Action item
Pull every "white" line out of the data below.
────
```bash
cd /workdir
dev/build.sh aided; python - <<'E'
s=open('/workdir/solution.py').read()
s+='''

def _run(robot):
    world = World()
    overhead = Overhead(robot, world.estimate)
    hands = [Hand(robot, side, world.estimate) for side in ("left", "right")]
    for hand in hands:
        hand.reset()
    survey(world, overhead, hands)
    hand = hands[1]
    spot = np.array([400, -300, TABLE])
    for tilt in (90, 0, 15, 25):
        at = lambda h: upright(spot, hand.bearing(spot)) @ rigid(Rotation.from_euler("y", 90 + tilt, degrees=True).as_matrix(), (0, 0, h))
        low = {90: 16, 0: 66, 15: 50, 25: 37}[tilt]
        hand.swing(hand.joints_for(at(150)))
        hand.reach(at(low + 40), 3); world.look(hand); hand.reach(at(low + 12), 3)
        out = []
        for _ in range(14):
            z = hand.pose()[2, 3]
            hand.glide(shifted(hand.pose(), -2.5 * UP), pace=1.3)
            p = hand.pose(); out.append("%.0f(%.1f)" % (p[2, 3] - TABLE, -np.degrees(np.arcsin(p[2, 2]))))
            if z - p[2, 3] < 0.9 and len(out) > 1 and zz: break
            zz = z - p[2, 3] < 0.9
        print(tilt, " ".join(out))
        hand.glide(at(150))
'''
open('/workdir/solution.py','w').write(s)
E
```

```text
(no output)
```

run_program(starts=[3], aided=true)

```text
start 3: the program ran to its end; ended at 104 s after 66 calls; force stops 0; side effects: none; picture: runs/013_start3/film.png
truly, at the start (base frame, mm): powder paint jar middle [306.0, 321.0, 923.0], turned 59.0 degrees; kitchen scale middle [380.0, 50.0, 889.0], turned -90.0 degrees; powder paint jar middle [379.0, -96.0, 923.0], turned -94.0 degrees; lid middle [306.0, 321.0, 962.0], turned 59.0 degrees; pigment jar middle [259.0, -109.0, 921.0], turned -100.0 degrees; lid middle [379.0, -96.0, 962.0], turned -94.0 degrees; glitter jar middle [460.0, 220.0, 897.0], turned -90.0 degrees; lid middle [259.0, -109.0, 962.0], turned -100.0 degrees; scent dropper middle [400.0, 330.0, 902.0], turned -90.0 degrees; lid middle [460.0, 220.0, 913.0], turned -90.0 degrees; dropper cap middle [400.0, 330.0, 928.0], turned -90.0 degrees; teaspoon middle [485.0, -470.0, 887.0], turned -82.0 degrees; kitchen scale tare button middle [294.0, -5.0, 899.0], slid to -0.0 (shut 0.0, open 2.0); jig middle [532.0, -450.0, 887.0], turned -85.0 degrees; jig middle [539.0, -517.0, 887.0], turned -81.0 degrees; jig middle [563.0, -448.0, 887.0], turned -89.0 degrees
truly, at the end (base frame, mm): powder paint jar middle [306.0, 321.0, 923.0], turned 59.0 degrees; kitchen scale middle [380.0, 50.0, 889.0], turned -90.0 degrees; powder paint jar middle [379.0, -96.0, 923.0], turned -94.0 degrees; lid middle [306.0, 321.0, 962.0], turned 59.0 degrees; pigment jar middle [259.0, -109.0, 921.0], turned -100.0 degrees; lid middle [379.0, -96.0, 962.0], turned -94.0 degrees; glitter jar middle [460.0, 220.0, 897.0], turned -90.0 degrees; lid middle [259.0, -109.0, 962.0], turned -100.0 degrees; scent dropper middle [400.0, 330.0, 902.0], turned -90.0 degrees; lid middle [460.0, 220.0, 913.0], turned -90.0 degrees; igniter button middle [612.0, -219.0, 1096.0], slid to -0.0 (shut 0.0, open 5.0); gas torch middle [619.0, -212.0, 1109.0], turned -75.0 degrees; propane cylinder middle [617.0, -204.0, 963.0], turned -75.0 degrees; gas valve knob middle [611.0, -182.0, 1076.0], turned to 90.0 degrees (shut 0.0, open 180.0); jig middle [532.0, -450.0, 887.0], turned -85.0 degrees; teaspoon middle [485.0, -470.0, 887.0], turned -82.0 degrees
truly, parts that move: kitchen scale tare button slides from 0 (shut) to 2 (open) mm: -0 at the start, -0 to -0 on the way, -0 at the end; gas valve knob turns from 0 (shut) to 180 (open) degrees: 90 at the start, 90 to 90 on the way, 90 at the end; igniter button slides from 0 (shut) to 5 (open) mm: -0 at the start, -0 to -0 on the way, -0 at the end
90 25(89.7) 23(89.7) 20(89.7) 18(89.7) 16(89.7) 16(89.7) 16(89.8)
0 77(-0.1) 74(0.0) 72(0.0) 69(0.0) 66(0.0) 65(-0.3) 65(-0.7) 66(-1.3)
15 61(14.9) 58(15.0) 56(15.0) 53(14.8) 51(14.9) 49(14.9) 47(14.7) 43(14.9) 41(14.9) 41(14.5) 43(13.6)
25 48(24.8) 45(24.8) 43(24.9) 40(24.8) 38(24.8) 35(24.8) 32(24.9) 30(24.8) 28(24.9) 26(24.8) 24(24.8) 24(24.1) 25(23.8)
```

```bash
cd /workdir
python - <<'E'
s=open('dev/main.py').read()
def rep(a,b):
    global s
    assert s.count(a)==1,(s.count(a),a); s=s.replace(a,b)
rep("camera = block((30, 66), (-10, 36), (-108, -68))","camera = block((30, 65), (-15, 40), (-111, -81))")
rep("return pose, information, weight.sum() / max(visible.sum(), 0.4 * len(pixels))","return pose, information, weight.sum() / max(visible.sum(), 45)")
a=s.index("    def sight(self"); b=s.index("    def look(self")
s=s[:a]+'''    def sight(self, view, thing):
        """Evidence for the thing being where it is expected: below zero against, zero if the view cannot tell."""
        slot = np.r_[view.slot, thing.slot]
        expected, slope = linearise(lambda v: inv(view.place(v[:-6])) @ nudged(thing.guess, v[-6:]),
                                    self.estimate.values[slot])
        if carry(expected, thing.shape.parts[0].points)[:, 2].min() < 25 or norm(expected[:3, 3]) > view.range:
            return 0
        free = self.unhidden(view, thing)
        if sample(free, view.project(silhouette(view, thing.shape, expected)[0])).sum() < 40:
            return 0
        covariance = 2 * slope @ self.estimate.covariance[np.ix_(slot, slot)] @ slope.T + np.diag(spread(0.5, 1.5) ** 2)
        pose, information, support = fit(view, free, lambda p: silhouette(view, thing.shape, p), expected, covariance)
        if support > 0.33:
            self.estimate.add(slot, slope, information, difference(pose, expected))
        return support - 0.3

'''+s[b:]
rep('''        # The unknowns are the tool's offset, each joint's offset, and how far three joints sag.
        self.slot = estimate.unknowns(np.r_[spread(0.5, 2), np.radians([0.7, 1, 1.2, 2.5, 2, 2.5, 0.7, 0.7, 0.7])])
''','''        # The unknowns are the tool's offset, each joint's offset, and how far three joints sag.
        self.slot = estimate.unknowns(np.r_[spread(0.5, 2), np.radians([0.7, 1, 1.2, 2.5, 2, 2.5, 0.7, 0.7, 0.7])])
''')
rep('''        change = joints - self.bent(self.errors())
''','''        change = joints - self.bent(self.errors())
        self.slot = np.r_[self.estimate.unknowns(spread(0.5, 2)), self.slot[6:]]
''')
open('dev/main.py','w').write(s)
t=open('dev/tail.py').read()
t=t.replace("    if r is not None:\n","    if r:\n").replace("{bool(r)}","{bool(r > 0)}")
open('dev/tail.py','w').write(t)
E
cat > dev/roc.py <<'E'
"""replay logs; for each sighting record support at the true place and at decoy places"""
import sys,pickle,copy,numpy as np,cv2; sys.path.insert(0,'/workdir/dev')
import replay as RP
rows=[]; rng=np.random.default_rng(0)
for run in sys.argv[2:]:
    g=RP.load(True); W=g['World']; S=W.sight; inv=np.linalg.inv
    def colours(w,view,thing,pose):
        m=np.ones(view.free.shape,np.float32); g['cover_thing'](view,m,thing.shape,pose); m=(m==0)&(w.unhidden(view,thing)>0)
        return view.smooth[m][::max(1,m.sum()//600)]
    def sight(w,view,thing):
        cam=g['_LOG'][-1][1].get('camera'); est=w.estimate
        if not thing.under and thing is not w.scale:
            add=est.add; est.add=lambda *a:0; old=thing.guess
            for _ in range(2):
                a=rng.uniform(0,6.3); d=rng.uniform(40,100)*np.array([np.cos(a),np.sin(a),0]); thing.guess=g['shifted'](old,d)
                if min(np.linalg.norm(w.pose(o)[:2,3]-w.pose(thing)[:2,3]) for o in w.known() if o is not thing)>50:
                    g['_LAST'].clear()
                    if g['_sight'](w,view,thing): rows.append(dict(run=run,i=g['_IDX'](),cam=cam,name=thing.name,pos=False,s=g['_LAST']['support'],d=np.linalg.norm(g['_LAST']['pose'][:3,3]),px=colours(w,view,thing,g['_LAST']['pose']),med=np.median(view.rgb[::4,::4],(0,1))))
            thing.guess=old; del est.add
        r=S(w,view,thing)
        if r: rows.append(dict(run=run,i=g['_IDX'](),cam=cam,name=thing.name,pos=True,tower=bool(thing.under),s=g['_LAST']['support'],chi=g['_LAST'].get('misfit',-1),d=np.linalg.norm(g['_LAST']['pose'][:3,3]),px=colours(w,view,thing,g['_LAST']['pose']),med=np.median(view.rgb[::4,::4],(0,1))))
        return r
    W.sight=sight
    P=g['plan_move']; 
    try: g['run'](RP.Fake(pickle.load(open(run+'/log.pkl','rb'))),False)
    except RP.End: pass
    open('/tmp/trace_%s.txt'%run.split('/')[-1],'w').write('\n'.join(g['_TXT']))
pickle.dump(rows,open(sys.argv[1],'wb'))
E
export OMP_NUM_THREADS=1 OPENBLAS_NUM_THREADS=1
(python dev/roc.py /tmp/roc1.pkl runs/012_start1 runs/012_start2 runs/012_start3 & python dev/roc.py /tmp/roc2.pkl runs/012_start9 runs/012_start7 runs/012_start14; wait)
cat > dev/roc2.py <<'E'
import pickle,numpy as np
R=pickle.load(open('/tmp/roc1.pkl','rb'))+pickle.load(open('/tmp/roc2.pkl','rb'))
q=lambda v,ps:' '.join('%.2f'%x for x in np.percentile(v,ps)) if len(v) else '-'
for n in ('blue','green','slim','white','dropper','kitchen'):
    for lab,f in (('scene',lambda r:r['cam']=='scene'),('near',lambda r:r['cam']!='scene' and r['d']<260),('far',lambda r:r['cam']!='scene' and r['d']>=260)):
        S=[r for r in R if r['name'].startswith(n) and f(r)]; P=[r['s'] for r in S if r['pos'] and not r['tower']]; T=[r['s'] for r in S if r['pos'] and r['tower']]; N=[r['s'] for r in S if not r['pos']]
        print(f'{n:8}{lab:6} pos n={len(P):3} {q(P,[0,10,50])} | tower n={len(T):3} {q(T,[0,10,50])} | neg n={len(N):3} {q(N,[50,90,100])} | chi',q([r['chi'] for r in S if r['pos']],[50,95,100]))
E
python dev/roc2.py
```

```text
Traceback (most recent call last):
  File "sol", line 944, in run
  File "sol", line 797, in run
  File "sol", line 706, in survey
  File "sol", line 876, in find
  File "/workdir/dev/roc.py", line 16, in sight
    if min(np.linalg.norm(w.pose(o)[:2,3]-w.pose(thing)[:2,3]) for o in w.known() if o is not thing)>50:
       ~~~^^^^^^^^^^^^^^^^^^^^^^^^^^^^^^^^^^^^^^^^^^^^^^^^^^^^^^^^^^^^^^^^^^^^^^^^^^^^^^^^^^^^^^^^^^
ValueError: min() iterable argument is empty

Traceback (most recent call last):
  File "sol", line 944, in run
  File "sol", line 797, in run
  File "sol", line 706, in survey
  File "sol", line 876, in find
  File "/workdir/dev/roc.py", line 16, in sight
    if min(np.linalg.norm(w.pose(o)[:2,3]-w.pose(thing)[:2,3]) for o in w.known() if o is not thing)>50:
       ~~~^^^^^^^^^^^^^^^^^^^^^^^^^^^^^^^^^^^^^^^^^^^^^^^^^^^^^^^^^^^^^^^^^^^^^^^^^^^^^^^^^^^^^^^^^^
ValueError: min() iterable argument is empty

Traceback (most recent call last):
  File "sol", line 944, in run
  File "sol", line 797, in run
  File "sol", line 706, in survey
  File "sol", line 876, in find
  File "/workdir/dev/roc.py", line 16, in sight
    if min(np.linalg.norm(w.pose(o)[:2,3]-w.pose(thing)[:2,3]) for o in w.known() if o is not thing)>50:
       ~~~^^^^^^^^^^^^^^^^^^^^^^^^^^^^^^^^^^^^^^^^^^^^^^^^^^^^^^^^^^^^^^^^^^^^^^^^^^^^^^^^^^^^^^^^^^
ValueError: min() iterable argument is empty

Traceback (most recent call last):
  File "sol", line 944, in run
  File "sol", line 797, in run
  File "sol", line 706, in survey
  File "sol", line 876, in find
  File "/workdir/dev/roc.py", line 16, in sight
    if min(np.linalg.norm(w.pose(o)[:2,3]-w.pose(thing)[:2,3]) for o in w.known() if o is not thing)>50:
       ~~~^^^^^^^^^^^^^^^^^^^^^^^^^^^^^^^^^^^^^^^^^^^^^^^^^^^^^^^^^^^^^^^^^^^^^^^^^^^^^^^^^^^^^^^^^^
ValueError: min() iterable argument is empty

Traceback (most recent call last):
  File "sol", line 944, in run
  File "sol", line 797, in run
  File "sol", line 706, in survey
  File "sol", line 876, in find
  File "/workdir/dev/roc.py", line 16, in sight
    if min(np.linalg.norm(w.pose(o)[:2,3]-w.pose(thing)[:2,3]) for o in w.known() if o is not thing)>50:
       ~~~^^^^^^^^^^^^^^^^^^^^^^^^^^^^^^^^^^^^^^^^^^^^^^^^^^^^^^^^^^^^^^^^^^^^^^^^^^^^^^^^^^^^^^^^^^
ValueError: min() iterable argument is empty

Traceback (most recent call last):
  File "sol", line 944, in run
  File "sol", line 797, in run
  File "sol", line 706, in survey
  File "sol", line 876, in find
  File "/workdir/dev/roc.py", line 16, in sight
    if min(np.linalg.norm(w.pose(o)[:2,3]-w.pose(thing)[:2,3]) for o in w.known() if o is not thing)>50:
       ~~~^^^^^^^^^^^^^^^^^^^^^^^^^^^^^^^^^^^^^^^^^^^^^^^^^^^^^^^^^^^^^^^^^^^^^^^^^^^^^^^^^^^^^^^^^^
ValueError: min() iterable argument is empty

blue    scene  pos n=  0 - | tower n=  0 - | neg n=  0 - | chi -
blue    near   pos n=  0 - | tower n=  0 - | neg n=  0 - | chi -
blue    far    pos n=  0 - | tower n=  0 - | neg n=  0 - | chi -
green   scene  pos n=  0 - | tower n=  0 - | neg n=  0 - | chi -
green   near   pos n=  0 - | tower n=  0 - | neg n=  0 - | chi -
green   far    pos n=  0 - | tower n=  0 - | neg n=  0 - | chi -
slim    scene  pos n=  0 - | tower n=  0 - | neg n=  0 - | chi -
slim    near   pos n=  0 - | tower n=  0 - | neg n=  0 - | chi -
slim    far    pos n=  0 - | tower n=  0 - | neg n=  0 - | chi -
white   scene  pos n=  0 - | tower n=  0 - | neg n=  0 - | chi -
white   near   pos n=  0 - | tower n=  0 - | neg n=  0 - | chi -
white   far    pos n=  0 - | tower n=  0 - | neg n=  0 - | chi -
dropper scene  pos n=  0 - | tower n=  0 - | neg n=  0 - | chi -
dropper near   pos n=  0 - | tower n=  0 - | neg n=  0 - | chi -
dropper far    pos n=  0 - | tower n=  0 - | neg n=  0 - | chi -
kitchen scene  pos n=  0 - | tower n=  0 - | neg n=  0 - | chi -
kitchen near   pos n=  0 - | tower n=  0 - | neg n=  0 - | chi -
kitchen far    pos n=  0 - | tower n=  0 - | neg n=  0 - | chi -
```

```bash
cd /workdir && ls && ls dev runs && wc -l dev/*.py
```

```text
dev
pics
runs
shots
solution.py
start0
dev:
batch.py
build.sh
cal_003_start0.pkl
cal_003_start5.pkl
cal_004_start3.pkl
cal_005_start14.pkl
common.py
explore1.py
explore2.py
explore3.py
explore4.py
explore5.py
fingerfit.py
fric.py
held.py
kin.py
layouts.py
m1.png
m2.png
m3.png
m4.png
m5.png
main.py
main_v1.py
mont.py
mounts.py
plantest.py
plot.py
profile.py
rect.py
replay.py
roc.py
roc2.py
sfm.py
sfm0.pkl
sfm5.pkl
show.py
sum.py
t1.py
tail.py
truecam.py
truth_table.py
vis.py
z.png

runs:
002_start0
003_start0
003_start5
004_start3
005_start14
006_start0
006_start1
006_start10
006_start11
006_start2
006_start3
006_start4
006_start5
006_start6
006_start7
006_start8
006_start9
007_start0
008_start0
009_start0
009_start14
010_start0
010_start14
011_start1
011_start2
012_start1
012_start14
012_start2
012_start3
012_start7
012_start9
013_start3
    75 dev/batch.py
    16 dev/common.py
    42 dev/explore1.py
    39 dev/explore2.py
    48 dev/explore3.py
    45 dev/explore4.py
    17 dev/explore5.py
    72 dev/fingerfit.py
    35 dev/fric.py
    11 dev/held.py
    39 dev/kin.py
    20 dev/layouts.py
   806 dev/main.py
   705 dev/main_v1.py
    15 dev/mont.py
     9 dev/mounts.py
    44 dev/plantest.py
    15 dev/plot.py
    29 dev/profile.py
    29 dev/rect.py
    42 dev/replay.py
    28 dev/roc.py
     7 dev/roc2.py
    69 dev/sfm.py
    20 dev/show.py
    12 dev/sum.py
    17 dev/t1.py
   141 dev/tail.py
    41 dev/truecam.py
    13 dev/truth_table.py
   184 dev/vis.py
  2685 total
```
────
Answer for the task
for n in ('blue','green','slim','white','dropper','kitchen'):
white   scene  pos n=  0 - | tower n=  0 - | neg n=  0 - | chi -
white   near   pos n=  0 - | tower n=  0 - | neg n=  0 - | chi -
white   far    pos n=  0 - | tower n=  0 - | neg n=  0 - | chi -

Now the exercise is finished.